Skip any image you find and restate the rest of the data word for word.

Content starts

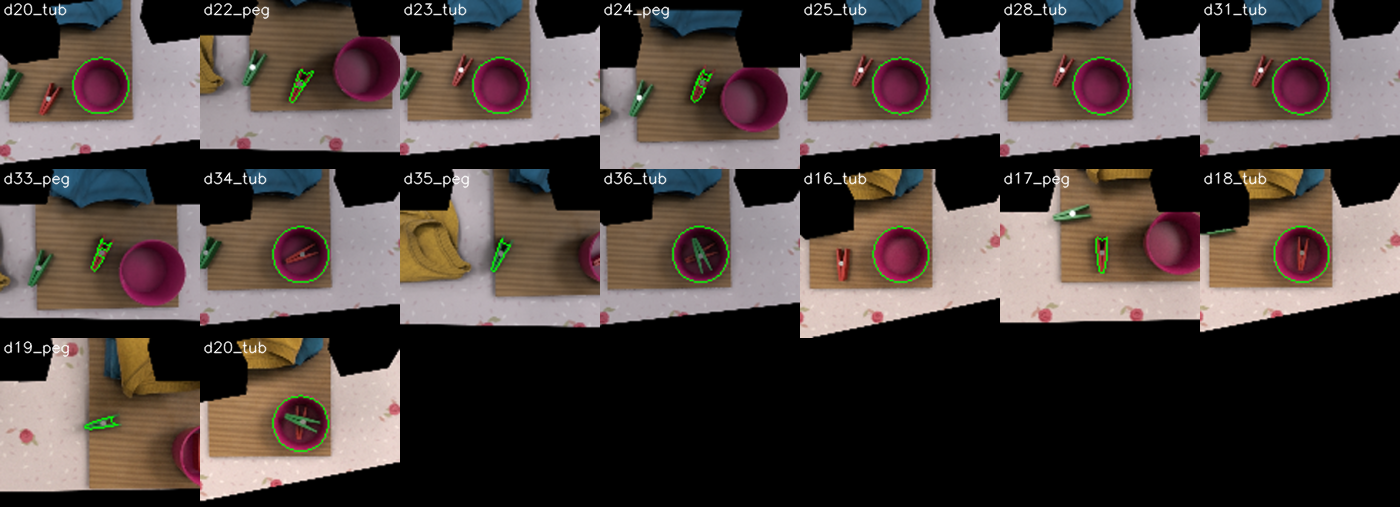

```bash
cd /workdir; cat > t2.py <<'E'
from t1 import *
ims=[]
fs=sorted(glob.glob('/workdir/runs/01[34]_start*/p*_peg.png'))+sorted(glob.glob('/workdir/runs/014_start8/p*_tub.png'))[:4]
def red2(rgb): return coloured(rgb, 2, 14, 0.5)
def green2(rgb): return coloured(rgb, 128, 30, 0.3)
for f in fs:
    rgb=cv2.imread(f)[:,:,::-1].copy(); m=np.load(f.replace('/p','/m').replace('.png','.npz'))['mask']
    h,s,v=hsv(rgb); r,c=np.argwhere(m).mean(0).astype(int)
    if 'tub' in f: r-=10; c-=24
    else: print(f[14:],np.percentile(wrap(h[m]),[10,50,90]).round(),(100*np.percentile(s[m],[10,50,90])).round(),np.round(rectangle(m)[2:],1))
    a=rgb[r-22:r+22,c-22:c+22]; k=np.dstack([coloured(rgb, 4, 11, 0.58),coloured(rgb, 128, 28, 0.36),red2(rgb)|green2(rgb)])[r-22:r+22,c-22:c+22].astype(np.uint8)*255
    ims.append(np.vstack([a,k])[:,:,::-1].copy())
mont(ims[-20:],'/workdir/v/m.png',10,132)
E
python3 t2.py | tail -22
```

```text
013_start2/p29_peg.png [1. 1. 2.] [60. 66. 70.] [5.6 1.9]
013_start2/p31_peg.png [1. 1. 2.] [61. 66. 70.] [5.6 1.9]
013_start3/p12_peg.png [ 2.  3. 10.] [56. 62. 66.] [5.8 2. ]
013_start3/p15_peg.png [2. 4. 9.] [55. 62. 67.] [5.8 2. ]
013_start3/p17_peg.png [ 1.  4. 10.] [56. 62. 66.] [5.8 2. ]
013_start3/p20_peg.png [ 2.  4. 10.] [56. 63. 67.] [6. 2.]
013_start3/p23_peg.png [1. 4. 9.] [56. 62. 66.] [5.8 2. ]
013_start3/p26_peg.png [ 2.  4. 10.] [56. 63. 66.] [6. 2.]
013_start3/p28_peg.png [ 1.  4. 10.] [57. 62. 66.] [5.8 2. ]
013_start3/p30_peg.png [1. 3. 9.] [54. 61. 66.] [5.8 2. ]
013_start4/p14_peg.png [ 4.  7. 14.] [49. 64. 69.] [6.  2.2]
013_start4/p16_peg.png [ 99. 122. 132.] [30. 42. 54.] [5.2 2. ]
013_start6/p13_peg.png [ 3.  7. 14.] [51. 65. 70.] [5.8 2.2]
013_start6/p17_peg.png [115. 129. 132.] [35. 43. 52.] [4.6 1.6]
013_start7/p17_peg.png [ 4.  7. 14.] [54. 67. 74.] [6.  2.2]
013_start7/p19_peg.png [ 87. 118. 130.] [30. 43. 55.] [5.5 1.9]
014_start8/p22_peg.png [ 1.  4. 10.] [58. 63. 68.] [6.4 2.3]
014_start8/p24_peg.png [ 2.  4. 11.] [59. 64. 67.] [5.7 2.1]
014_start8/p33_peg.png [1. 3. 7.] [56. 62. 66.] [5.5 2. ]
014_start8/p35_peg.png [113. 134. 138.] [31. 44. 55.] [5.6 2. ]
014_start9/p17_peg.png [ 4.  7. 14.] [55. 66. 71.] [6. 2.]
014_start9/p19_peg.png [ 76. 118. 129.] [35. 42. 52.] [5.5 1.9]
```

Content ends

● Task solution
```bash
cd /workdir; cat > t2.py <<'E'
from t1 import *
ims=[]
fs=sorted(glob.glob('/workdir/runs/01[34]_start*/p*_peg.png'))+sorted(glob.glob('/workdir/runs/014_start8/p*_tub.png'))[:4]
def red2(rgb): return coloured(rgb, 2, 14, 0.5)
def green2(rgb): return coloured(rgb, 128, 30, 0.3)
for f in fs:
    rgb=cv2.imread(f)[:,:,::-1].copy(); m=np.load(f.replace('/p','/m').replace('.png','.npz'))['mask']
    h,s,v=hsv(rgb); r,c=np.argwhere(m).mean(0).astype(int)
    if 'tub' in f: r-=10; c-=24
    else: print(f[14:],np.percentile(wrap(h[m]),[10,50,90]).round(),(100*np.percentile(s[m],[10,50,90])).round(),np.round(rectangle(m)[2:],1))
    a=rgb[r-22:r+22,c-22:c+22]; k=np.dstack([coloured(rgb, 4, 11, 0.58),coloured(rgb, 128, 28, 0.36),red2(rgb)|green2(rgb)])[r-22:r+22,c-22:c+22].astype(np.uint8)*255
    ims.append(np.vstack([a,k])[:,:,::-1].copy())
mont(ims[-20:],'/workdir/v/m.png',10,132)
E
python3 t2.py | tail -22
```

```text
013_start2/p29_peg.png [1. 1. 2.] [60. 66. 70.] [5.6 1.9]
013_start2/p31_peg.png [1. 1. 2.] [61. 66. 70.] [5.6 1.9]
013_start3/p12_peg.png [ 2.  3. 10.] [56. 62. 66.] [5.8 2. ]
013_start3/p15_peg.png [2. 4. 9.] [55. 62. 67.] [5.8 2. ]
013_start3/p17_peg.png [ 1.  4. 10.] [56. 62. 66.] [5.8 2. ]
013_start3/p20_peg.png [ 2.  4. 10.] [56. 63. 67.] [6. 2.]
013_start3/p23_peg.png [1. 4. 9.] [56. 62. 66.] [5.8 2. ]
013_start3/p26_peg.png [ 2.  4. 10.] [56. 63. 66.] [6. 2.]
013_start3/p28_peg.png [ 1.  4. 10.] [57. 62. 66.] [5.8 2. ]
013_start3/p30_peg.png [1. 3. 9.] [54. 61. 66.] [5.8 2. ]
013_start4/p14_peg.png [ 4.  7. 14.] [49. 64. 69.] [6.  2.2]
013_start4/p16_peg.png [ 99. 122. 132.] [30. 42. 54.] [5.2 2. ]
013_start6/p13_peg.png [ 3.  7. 14.] [51. 65. 70.] [5.8 2.2]
013_start6/p17_peg.png [115. 129. 132.] [35. 43. 52.] [4.6 1.6]
013_start7/p17_peg.png [ 4.  7. 14.] [54. 67. 74.] [6.  2.2]
013_start7/p19_peg.png [ 87. 118. 130.] [30. 43. 55.] [5.5 1.9]
014_start8/p22_peg.png [ 1.  4. 10.] [58. 63. 68.] [6.4 2.3]
014_start8/p24_peg.png [ 2.  4. 11.] [59. 64. 67.] [5.7 2.1]
014_start8/p33_peg.png [1. 3. 7.] [56. 62. 66.] [5.5 2. ]
014_start8/p35_peg.png [113. 134. 138.] [31. 44. 55.] [5.6 2. ]
014_start9/p17_peg.png [ 4.  7. 14.] [55. 66. 71.] [6. 2.]
014_start9/p19_peg.png [ 76. 118. 129.] [35. 42. 52.] [5.5 1.9]
```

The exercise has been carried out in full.